Inhaltlich reichte die Bandbreite der Vorträge von der Demontage der Altfahrzeuge bis hin zur Separierung und Verwertung von kritischen Metallen. Im Mittelpunkt standen Erfahrungsberichte, neue Forschungsansätze sowie die Vorstellung neuer Verfahren. So berichtete Manuel Burnand vom französischen Recycler Derichebourg über unternehmenseigene Shredderinitiativen, während Elisa Bonaldi von der Automobilzuliefer-Firma Federal Mogul ein neues Produkt zur Geräuschunterdrückung vorstellte, das aus der Shredderleichtfraktion gewonnen wird. Weitere Vorträge drehten sich um den neuen Plasmaschmelzofen von Duesman & Hensel, das Demontageinformationssystem IDIS und die Verwertung von Akkus aus Elektrofahrzeugen.

Illegale Exporte verhindern notwendigen Input

Ergänzt wurden die Vorträge durch Länderberichte aus Griechenland, Holland, Mexiko, Kanada und Indien. Euripides Paul Korres vom griechischen Altauto-Verwerter Anamet etwa zeigte sich zuversichtlich, die Verwertungsquote von 95 Prozent noch in diesem Jahr zu erreichen. Doch unter den Teilnehmern des Kongresses bestand auch Einigkeit, dass es dafür nicht nur die richtige Technologie erfordert, sondern auch den notwendigen Input in Form von Altfahrzeugen.

Das sieht auch die Europäische Kommission so. Die illegale Behandlung und der illegale Export von Altfahrzeugen seien die wichtigsten Herausforderungen für die Altautoverwertung in Europa, betonte Artemis Hatzi-Hull, zuständig für den Bereich Abfallentsorgung in der Generaldirektion Umwelt der Europäischen Kommission. Sie nannte noch eine Reihe weiterer Maßnahmen, um die Altautoverwertung zu verbessern, darunter eine Harmonisierung des Berichtsystems und eine bessere Information der Demontagebetriebe über die Recyclingfähigkeit einzelner Materialien.

Am ökonomischen und technischen Fortschritt orientieren

Verbesserungen schlugen auch Vertreter der Automobilindustrie vor. Erik Jonnaert, Generalsekretär des europäischen Automobilverbands ACEA, forderte unter anderem, einen Verwertungsnachweis als Regel einzuführen. Wolfram Thomas, Konzernbeauftragter für Umwelt, Energie und neue Geschäftsfelder beim Automobilhersteller VW, skizzierte beim IARC die Umweltstrategie seines Konzerns. VW will bis 2018 der weltweit umweltfreundlichste Automobilhersteller werden. Einer der Bausteine ist dabei die Verwertung von Altfahrzeugen.
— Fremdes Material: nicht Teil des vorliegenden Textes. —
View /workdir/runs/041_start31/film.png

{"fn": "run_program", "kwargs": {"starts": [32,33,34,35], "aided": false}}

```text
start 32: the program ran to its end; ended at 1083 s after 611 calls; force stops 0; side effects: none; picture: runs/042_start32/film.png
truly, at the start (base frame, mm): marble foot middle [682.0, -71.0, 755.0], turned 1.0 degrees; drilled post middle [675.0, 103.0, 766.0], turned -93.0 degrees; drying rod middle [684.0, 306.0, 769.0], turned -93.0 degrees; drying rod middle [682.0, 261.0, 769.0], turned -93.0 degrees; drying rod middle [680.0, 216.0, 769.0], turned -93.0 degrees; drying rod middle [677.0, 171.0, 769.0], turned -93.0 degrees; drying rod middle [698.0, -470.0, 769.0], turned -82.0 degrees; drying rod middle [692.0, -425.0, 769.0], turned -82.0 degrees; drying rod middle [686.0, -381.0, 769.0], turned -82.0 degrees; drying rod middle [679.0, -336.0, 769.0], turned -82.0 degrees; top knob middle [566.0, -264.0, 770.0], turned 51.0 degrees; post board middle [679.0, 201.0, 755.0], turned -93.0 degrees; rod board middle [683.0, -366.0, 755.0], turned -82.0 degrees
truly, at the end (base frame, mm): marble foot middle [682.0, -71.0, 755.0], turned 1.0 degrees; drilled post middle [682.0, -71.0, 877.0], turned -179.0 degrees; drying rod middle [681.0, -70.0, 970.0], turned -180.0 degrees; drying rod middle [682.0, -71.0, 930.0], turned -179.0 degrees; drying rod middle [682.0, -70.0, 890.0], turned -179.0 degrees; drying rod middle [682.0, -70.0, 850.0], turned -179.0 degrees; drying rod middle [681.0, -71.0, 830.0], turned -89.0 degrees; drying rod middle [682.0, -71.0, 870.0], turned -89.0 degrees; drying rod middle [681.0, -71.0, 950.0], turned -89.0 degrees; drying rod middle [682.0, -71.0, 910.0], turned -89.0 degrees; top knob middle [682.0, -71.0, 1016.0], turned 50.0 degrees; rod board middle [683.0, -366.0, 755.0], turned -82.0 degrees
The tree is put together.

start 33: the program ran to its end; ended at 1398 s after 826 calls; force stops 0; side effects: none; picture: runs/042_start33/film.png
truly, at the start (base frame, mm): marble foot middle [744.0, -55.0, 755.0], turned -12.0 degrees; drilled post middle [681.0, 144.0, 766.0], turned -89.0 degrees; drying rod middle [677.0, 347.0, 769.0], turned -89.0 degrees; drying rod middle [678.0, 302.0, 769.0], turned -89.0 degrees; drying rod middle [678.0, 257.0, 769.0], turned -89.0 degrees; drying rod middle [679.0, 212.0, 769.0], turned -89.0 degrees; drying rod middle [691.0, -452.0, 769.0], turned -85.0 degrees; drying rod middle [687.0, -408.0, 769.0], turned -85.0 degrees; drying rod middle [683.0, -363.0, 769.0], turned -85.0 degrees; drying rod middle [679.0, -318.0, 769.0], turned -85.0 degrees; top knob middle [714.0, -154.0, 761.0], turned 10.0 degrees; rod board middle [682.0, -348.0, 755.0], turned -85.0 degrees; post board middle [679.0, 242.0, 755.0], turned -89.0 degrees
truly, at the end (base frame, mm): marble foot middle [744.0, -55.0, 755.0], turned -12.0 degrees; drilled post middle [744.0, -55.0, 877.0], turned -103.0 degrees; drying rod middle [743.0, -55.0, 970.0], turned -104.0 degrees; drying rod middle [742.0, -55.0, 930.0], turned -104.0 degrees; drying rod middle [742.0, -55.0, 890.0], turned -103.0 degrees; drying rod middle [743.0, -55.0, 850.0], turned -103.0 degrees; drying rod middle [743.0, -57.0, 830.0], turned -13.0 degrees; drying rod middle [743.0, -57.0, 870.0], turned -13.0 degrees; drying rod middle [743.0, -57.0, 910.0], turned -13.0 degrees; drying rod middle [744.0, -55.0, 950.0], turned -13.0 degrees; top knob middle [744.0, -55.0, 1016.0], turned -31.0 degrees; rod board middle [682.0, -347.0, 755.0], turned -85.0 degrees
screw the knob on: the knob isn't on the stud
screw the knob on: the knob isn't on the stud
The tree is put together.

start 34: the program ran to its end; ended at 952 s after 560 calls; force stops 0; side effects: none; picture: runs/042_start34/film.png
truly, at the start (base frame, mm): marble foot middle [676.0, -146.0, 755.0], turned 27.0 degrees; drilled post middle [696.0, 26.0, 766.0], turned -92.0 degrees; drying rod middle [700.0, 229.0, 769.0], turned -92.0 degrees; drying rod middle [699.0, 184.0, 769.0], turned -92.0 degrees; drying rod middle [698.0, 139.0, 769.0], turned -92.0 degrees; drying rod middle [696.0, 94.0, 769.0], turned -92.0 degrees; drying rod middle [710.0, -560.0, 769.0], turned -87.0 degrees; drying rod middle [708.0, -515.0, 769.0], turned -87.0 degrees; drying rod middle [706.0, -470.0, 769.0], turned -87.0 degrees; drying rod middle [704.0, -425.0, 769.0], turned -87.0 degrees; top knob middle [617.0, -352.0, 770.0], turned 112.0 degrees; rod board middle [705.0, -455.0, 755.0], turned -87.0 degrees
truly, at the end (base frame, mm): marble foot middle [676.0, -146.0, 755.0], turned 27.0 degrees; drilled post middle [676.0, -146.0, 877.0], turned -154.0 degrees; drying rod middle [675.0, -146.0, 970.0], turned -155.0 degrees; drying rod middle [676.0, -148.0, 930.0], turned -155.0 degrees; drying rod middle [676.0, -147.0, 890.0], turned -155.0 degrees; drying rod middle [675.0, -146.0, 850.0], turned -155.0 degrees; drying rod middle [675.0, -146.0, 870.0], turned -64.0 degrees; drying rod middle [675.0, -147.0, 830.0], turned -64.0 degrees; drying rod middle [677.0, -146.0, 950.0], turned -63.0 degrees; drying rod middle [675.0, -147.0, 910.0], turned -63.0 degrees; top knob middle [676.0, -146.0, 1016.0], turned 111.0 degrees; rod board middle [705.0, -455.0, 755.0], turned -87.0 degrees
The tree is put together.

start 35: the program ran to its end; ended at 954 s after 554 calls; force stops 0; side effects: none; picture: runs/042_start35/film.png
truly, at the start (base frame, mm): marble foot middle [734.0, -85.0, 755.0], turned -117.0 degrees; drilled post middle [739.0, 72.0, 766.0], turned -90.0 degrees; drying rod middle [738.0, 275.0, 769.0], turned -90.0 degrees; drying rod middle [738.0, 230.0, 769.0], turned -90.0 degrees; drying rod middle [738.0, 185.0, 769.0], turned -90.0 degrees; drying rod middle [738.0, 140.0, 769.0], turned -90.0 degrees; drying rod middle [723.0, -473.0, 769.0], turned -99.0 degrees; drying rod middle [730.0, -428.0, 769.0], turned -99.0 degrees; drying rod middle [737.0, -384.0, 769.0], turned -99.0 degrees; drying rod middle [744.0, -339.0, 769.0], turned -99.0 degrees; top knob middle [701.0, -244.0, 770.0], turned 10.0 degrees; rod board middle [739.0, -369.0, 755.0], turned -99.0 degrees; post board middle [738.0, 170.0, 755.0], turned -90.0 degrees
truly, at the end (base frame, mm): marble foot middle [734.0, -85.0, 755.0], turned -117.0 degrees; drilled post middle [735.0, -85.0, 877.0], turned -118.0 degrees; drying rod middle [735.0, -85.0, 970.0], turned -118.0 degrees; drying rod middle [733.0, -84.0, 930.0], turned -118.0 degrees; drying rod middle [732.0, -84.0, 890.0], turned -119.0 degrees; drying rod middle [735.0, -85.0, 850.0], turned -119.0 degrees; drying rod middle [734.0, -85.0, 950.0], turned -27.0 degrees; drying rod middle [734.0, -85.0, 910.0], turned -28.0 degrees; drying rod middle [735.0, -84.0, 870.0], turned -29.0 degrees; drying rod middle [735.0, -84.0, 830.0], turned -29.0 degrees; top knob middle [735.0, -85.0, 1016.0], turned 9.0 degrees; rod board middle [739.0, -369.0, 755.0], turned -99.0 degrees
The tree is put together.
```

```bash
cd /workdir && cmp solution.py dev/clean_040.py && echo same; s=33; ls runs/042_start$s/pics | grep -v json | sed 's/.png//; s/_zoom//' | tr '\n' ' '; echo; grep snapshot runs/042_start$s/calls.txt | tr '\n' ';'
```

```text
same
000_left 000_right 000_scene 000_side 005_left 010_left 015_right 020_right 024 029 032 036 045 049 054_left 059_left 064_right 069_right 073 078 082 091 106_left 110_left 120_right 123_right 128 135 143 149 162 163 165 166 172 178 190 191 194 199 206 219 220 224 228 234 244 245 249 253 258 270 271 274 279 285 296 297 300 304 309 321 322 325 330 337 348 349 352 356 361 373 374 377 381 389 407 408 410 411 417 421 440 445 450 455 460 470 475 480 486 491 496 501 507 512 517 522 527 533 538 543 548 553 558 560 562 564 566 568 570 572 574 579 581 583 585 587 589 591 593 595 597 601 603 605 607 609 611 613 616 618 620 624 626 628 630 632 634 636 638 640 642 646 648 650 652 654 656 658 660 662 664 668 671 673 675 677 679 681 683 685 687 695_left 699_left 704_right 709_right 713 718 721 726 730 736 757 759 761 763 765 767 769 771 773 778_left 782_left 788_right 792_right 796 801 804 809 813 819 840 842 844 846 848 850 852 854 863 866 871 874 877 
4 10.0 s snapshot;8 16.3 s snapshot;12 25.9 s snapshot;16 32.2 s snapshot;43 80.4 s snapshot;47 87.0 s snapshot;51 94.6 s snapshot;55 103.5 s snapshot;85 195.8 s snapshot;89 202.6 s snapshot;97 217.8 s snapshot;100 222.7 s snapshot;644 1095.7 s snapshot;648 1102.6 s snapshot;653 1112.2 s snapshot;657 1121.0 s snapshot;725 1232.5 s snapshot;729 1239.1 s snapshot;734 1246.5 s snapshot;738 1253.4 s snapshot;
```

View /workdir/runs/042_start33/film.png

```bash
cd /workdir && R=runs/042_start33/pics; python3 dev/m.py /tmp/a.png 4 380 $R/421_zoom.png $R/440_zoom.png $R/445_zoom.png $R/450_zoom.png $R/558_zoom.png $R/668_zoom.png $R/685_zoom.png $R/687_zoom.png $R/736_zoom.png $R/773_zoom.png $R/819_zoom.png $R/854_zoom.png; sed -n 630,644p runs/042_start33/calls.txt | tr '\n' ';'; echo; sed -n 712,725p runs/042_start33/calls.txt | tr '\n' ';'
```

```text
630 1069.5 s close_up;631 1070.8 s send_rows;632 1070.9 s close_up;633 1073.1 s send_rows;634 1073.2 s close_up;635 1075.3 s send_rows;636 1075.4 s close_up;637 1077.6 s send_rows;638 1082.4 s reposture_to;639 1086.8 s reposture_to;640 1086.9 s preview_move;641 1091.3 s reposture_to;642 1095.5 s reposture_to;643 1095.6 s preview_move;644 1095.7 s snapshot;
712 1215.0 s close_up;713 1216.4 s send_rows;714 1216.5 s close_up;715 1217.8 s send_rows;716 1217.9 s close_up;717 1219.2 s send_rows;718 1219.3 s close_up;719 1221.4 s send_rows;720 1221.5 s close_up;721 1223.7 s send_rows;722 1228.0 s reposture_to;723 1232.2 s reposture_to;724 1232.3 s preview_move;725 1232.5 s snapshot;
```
Darüber hinaus machte Reinhard Hoock von BMW auf die bereits geleisteten Beiträge der Automobilindustrie zur Reduzierung von Schwermetallen aufmerksam. Weitere Maßnahmen sollten sich am ökonomischen und technischen Fortschritt orientieren, forderte er in Berlin.

Insgesamt besuchten über 250 Teilnehmer den diesjährigen IARC. Darüber hinaus präsentierten sich rund 30 Aussteller. Die am dritten Kongresstag durchgeführten Exkursionen führten in diesem Jahr zur Post-Shredder-Anlage des Stahlrecyclingunternehmens Scholz in Leipzig-Espenhain, zur Shredder-Anlage der Metallrecyclinggruppe TSR in Brandenburg und zum BMW-Werk in Leipzig. Der IARC ist weltweit der einzige Fachkongress, der sich ausschließlich dem Thema Automobil-Recycling widmet.

Im kommenden Jahr wird der Kongress erneut in Berlin stattfinden. Der Termin ist vom 16. bis 18. März 2016.